< Psalmen 101 >
1 Een psalm van David. Ik zal van goedertierenheid en recht zingen; U zal ik psalmzingen, o HEERE!
De David. Psaume. Je chanterai la bonté et la justice; C’est à toi, Éternel! Que je chanterai.
2 Ik zal verstandelijk handelen in den oprechten weg; wanneer zult Gij tot mij komen? Ik zal in het midden mijns huizes wandelen, in oprechtigheid mijns harten.
Je prendrai garde à la voie droite. Quand viendras-tu à moi?
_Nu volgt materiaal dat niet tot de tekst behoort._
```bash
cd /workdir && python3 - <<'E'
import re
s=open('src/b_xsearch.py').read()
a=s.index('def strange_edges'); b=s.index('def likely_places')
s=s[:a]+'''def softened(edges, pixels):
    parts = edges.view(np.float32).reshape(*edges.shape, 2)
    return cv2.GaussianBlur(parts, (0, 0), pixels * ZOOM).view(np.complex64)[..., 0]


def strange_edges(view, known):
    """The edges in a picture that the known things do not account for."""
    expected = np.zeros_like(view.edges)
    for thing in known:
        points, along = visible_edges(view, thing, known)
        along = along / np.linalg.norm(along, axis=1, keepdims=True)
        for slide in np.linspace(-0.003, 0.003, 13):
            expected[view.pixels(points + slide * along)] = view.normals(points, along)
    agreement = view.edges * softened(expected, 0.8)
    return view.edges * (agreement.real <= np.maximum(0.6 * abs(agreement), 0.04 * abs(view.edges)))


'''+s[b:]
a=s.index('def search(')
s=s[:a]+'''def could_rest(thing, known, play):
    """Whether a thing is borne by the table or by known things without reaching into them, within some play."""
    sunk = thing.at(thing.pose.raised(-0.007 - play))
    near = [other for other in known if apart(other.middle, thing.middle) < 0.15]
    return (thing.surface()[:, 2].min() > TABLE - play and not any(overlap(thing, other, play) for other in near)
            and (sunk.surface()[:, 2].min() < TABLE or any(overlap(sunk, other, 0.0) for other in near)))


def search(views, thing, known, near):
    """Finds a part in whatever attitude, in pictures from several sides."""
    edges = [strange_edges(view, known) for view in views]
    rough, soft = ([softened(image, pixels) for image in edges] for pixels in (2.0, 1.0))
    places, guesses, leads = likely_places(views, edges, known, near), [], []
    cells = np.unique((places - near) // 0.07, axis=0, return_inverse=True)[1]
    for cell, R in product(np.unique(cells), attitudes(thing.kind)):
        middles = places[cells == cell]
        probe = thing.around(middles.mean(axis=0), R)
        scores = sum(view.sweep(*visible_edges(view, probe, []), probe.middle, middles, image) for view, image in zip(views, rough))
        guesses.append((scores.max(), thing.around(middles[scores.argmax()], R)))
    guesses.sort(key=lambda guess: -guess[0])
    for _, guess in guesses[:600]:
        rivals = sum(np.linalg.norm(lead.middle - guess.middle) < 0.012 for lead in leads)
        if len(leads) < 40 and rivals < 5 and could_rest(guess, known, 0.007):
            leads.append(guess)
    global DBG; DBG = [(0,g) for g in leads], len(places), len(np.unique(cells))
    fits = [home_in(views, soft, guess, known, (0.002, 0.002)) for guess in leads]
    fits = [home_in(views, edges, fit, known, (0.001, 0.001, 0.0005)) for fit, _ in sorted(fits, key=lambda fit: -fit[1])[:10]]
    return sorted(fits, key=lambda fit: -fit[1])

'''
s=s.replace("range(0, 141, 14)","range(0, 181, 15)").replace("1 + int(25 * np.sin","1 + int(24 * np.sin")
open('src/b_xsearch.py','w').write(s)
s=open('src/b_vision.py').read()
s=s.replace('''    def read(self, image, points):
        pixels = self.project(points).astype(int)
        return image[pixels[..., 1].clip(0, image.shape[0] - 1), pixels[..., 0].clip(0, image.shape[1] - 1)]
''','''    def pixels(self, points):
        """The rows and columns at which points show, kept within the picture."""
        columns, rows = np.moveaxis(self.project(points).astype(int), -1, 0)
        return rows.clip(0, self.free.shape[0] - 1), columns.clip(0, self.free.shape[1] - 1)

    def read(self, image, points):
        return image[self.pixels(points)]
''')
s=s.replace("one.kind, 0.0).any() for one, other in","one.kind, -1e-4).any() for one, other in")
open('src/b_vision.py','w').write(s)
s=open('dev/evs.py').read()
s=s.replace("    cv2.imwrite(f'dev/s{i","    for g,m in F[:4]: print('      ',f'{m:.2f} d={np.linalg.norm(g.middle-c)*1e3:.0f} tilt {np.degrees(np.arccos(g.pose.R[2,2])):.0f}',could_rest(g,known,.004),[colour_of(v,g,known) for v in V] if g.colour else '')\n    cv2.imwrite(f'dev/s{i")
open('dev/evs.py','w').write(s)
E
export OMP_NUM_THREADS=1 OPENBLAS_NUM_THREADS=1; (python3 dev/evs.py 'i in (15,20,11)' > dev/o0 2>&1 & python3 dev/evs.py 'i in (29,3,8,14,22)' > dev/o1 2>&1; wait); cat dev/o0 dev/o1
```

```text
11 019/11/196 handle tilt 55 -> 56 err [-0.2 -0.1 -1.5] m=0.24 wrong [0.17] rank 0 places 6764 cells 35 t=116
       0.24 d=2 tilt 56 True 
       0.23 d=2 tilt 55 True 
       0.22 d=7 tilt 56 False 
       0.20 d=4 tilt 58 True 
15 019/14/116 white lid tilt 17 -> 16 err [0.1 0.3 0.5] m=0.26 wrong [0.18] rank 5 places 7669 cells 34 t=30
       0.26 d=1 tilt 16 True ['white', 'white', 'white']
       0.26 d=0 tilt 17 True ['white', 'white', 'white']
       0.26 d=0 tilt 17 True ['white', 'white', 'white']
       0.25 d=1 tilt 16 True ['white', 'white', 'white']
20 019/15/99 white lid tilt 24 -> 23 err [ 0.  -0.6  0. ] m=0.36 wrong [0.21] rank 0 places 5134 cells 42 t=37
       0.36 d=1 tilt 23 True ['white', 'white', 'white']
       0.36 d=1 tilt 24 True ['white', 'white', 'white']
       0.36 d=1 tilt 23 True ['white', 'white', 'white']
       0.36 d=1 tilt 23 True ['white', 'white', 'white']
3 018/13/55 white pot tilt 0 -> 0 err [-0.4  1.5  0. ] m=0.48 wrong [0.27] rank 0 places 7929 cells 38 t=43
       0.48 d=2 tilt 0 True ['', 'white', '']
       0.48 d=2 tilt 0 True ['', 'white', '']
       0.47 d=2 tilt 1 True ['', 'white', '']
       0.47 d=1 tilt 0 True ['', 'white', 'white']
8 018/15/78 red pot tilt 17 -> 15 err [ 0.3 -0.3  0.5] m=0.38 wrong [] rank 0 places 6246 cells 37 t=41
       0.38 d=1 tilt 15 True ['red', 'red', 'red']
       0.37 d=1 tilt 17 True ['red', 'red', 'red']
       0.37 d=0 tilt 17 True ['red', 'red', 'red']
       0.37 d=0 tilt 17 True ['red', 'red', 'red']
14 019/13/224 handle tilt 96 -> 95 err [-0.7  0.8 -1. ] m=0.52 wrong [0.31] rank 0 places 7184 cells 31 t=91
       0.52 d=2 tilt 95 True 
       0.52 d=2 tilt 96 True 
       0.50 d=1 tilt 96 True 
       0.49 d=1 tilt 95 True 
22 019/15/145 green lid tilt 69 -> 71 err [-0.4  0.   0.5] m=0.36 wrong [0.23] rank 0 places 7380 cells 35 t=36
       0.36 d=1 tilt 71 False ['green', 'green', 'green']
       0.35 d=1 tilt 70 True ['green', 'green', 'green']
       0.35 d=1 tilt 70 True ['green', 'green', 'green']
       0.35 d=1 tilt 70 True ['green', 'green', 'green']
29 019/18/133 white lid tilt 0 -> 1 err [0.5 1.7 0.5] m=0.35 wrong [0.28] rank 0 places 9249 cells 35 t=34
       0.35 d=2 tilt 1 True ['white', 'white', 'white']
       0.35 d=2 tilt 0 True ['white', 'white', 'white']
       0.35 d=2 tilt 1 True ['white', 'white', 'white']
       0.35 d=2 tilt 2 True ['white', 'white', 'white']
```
Je marcherai dans l’intégrité de mon cœur, Au milieu de ma maison.
3 Ik zal geen Belials-stuk voor mijn ogen stellen; ik haat het doen der afvalligen, het zal mij niet aankleven.
Je ne mettrai rien de mauvais devant mes yeux; Je hais la conduite des pécheurs; Elle ne s’attachera point à moi.
4 Het verkeerde hart zal van mij wijken; den boze zal ik niet kennen.
Le cœur pervers s’éloignera de moi; Je ne veux pas connaître le méchant.
5 Die zijn naaste in het heimelijke achterklapt; dien zal ik verdelgen; die hoog van ogen is, en trots van hart, die zal ik niet vermogen.
Celui qui calomnie en secret son prochain, je l’anéantirai; Celui qui a des regards hautains et un cœur enflé, je ne le supporterai pas.
6 Mijn ogen zullen zijn op de getrouwen in het land, dat zij bij mij zitten; die in den oprechten weg wandelt, die zal mij dienen.
J’aurai les yeux sur les fidèles du pays, Pour qu’ils demeurent auprès de moi; Celui qui marche dans une voie intègre sera mon serviteur.
7 Wie bedrog pleegt, zal binnen mijn huis niet blijven; die leugenen spreekt, zal voor mijn ogen niet bevestigd worden.
Celui qui se livre à la fraude n’habitera pas dans ma maison; Celui qui dit des mensonges ne subsistera pas en ma présence.
8 Allen morgen zal ik alle goddelozen des lands verdelgen, om uit de stad des HEEREN alle werkers der ongerechtigheid uit te roeien.
Chaque matin j’anéantirai tous les méchants du pays, Afin d’exterminer de la ville de l’Éternel Tous ceux qui commettent l’iniquité.